[ZODB-Dev] Re: Connection pool makes no sense

Dieter Maurer dieter at handshake.de
Sat Dec 31 03:20:01 EST 2005


Tim Peters wrote at 2005-12-30 14:51 -0500:
>[Dieter Maurer]
>> They did not tell us about their application. But, Zope's database
>> adapters work like this. They use the ZODB cache (and its pool) as an RDB
>> connection pool. Thus, if the ZODB caches are not released, the RDB
>> connections won't.
>
>I believe you, but I'm not sure what to make of it; for example,
>
>1. The OP is the only person who has this problem?
>
>2. Other people have this problem too, and don't know what to do about
>   it either, but never complain?

I expect (but the original poster may step in) that the problem
could occur in Zope only when the number of threads exceeds
the pool size (or additional connections are used in an application
specific way) as otherwise, there are no "dropped" connections.

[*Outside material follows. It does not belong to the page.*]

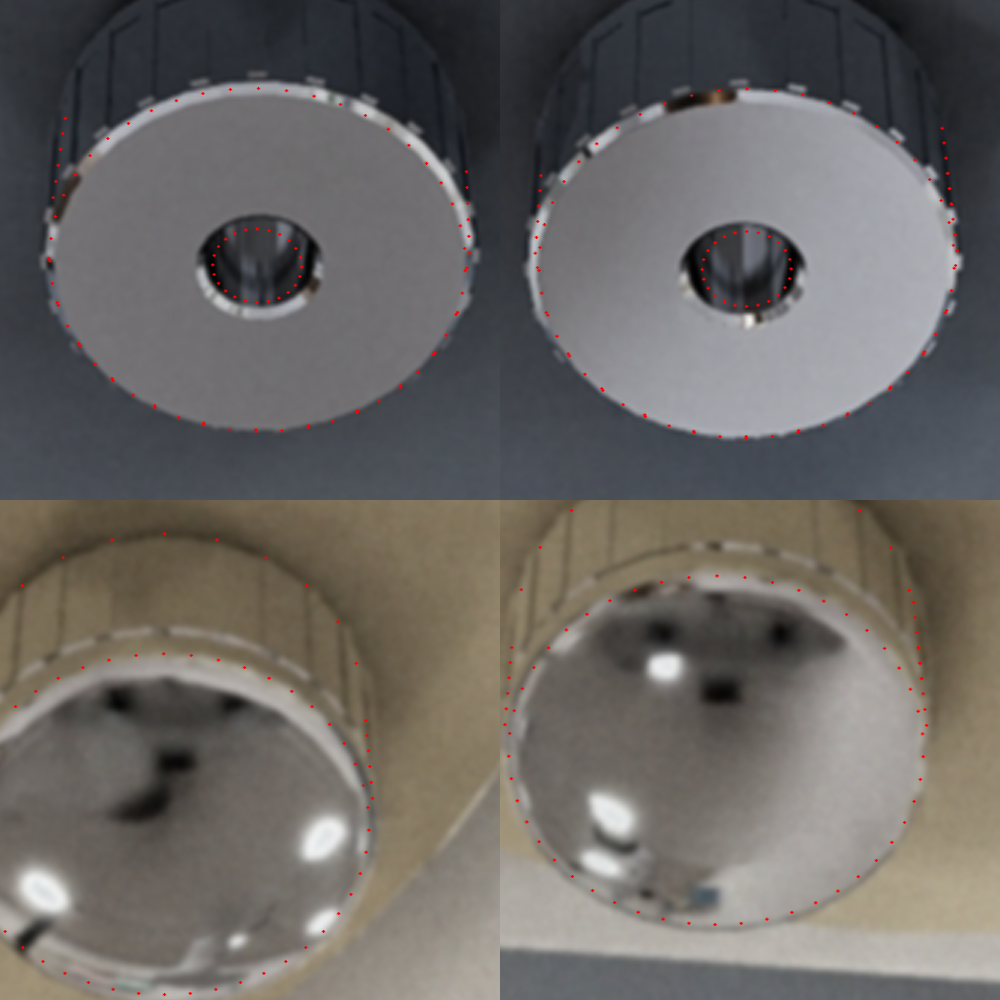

Because formerly, it made no sense to have more worker threads than
that given by the pool size, this situation is likely to occur
rarely.

> ...
>>> If not, you may have better luck on the zope-db list (which is
>>> devoted to using other databases with Zope):
>
>> The problem is not with the RDB but with the ZODB connections that are
>> magically not garbage collected. He will probably not find help on
>> "zope-db".
>
>That suggestion was based on a guess that #3 (above) is most likely.  Of
>course I don't know, but #1 and #2 seem unlikely on the face of it.  If
>other people using RDB don't have this problem, then zope-db is the right
>place to ask how they manage to avoid it.

If the poster has no evidence that the ZODB connections are definitely kept
but just see that the relational database connections remain open,
the reason might indeed be at a completely different place:

  There are some reports on "zope-db" about DAs leaking relational
  database connections.
  
  The problem is not related to ZODB connection handling.
  Instead, the relational database connection is kept open
  even if the DA object was invalidated (and especially cleared).


We observed such behaviour with Zope 2.7/ZODB 3.2 and "ZPsycopgDA".

   When we used "resetCaches" (which should in principle release
   the old caches (I also added an "minimizeCache" because
   the cyclic gc does not work with Zope 2.7's ExtensionClass objects)),
   a new set of Postgres connections was opened without
   the old ones being closed.

   We worked around this problem by:

     *  avoiding to use "resetCaches"

     *  restarting Zope once a weak to get rid of
        stale Postgres connections

> ...
>OTOH, if that's not
>what's going on here, I'd expect to have heard about this here more than
>once in the last 5 years ;-)

The older ZODB code (ZODB 3.2 and before) was seriously flawed
with respect to cache release handling.

Fortunately, it was very rare that caches need to be released.

I found the flaws because we used temporary connections extensively
and, of course, their caches need to go away with the temporary
connection. I had a hard fight to get rid of the memory leaks
induced by those flaws.


Now (ZODB 3.4 and above) caches might get released more often.
True, the garbage collector now has a chance to collect cycles
including "ExtensionClass" objects, but it is very easy to
defeat the GC -- an object with a "__del__" method is sufficient.

> Perhaps because the OP is unique in allowing
>hundreds (or thousands -- whatever) of Connections to be active
>simultaneously?  Don't know.

He did not say that.

  If his hypothesis is indeed true and some connections exceeding
  the pool size are kept indefinitely, then already slightly
  exceeding the pool size may lead to an unbound number of connections
  provided the "exceedance" occurs frequently enough.


>I suggested before that forcing calls to gc.collect() would give more
>evidence.  If that doesn't help, then it's most likely that the application
>is keeping Connections alive.  Since I'm not familiar with the RDB code, I
>suppose it's even possible that such code uses __del__ methods, and creates
>cycles of its own, that prevent cyclic gc from reclaiming them.  In that
>case, there are serious problems in that code.

There is also another "gc" attribute holding the garbage cycles
not released. The poster may examine them to check whether they
contain indeed ZODB connection objects.